萧景姒提笔,写到一半:“我那猫儿可寻着了?”
“喏。”
凤傅礼挥退了女眷和侍人:“说。”
萧景姒风轻云淡,答:“路过罢了。”
当下,那几个侍卫面面相觑,拦在门口迟迟不让道,殿中,女子的呼救声越焦炙促、惊骇。
凤傅礼端了一杯茶,笑着饮下:“竟让她说准了,”眸光通俗,凌厉如刃,凤傅礼喃了一句,“萧景姒,你到底是何方崇高。”

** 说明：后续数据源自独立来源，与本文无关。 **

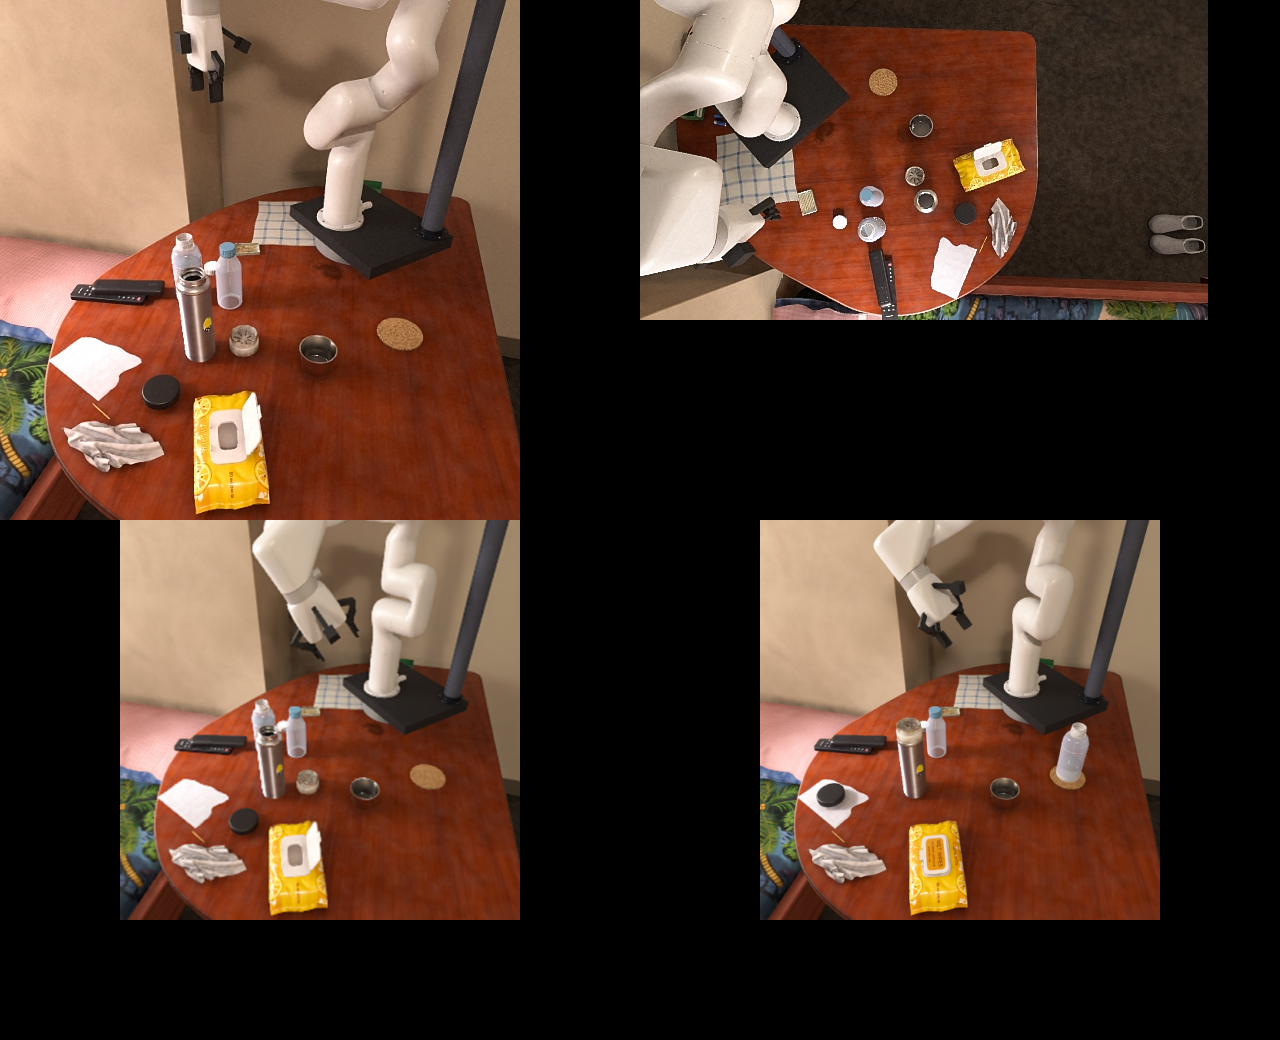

他笑得玩味:“沈姐姐,何必如此断交,冷宫凄冷,崇明不过是想与沈姐姐热烈一番。”
紫湘好笑道:“来人只说那猫儿生得丑,别的倒是没说,还道已经送了一只最标致的过来了,想必最标致的那只说的是杏花。”
萧景姒微微提了嗓音,眸光一冷:“如何?想让本国师脱手?”
“甚么人?!”
紫湘不甚了然,这夏和来使还未解缆,主子怎就未卜先知了。
几个侍卫神采都尴尬至极,却也不敢冒昧。
奕王凤崇明,年不过十六,花名在外,而这处宫殿里,住的是年前被顺帝贬斥的沈氏贵妃。
紫湘走至书案,缓缓研墨,案台上的宣纸是秦臻将军差人送来的木兰纸,有淡淡木兰香气,甚是好闻。